The NLRB's ruling dramatically stretches the meaning of this provision, in that the San Francisco janitors were actually engaged in workplace actions against an employer that had significant influence over their terms of employment. However, Board members were able to justify their ruling thanks to the complexities generated by the increasingly common corporate strategy of subcontracting.
In this case, the janitors were employed by Ortiz Janitorial Services, which was in turn subcontracted by Preferred Building Services, to work in the building of yet a third company.
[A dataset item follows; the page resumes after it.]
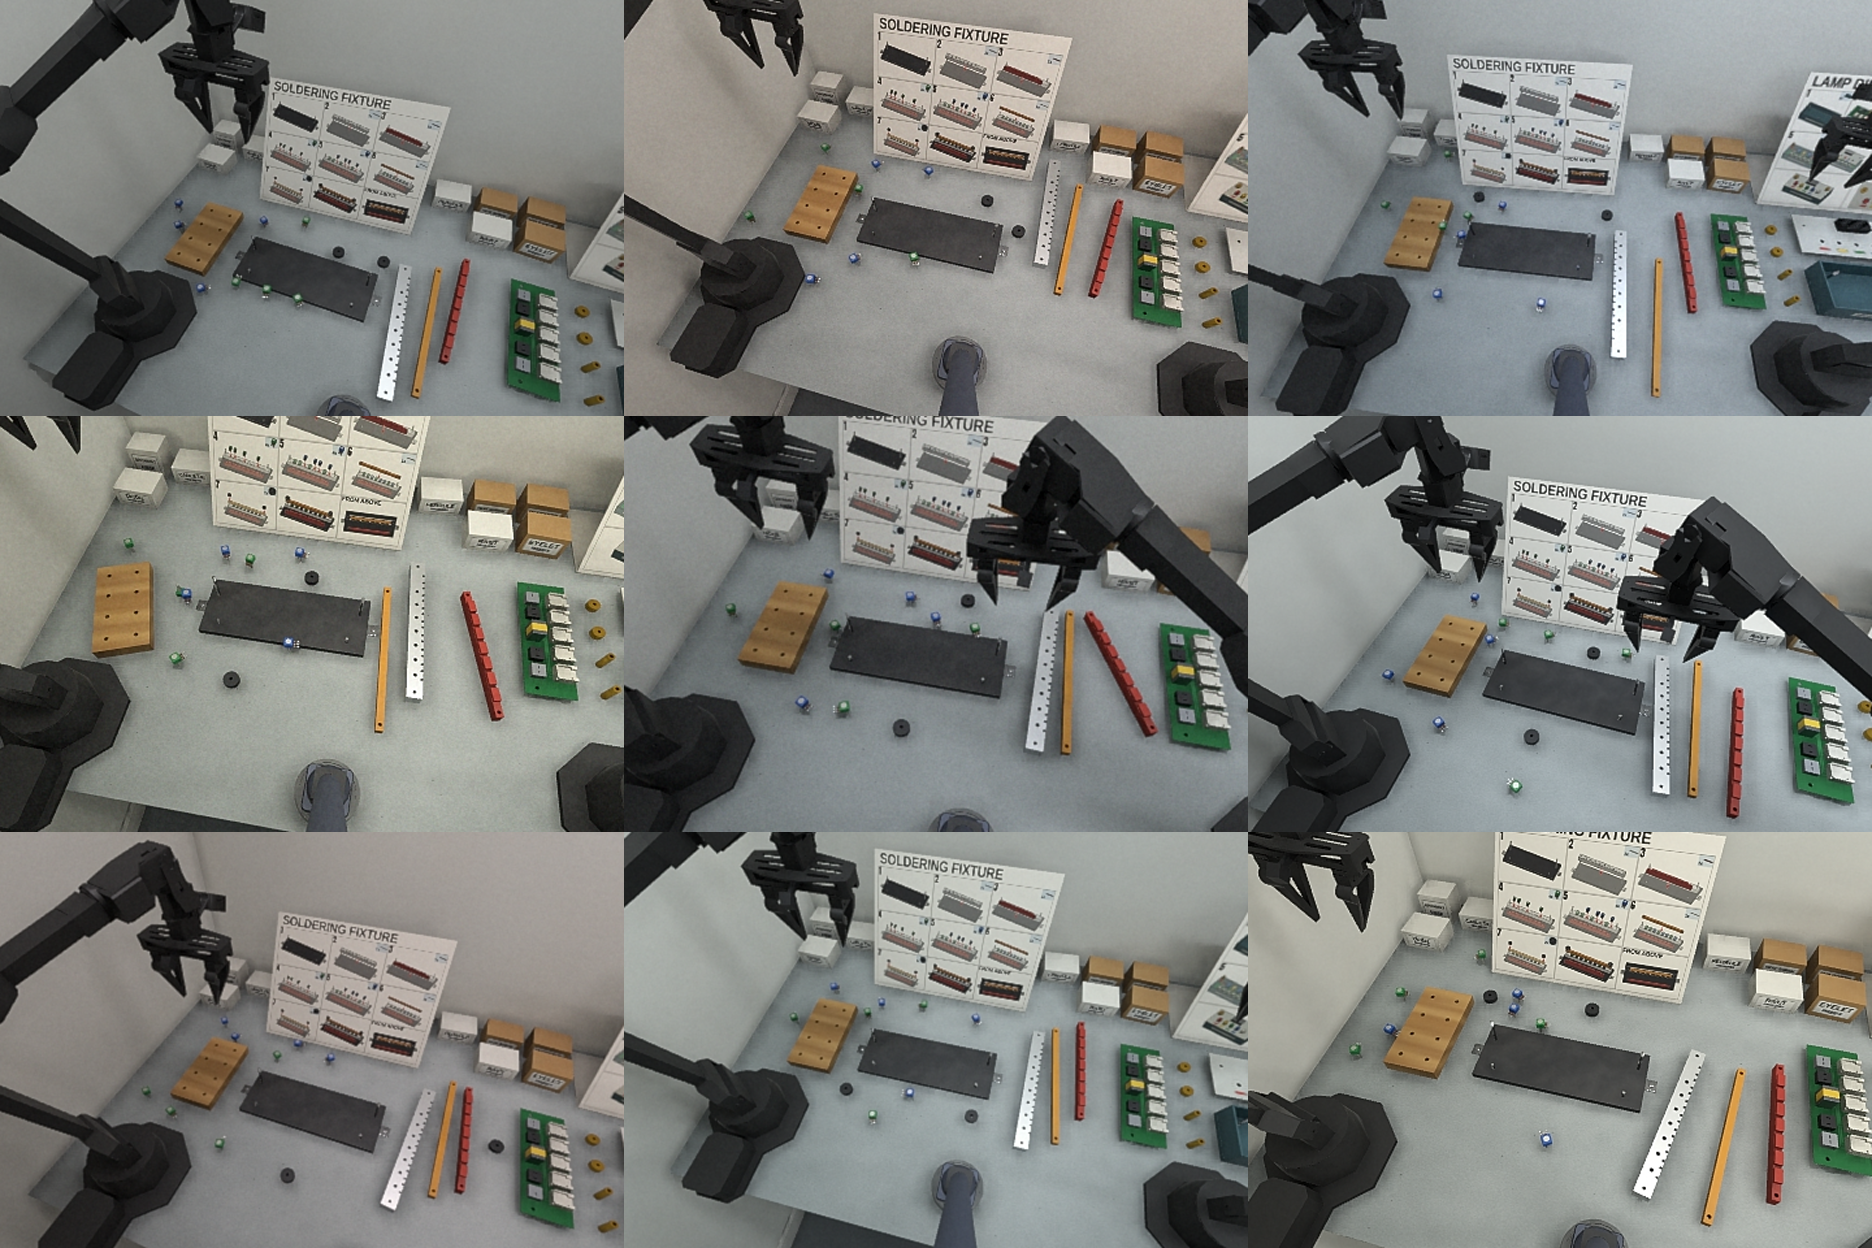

An administrative law judge had previously ruled that Preferred Building Services had meaninful control over the employment terms of the janitors hired by Ortiz Janitorial Services.
More specifically, the judge found "that Preferred Building Services was involved in the hiring, firing, disciplining, supervision, direction of work, and other terms and conditions of the janitors' employment with Ortiz Janitorial Services." That made Ortiz and Preferred joint employers of the janitors, and the worker's actions legal. Undeterred, the NLRB simply rejected the administrative law judge's ruling, declaring instead that the janitors worked only for Ortiz which made the worker's actions, which were also aimed at Preferred, illegal.
As Marvit summarizes:
The NLRB's recent case restricting the picketing rights of subcontractors, temps and other workers who do not have a single direct employment relationship is a further sign that the labor board will continue limiting its joint employer doctrine. This will make it more difficult or even impossible for many workers to have any meaningful voice in the workplace. But the case also highlights some of the core problems of labor law as it currently exists. By being included under the NLRA, workers lose basic rights that all other Americans enjoy.
Given how important the use of subcontracted labor has become, it should surprise no one that Trump's appointees to the National Labor Relations Board are actively working to tighten the standard under which workers can claim to face, and organize against, a joint employer.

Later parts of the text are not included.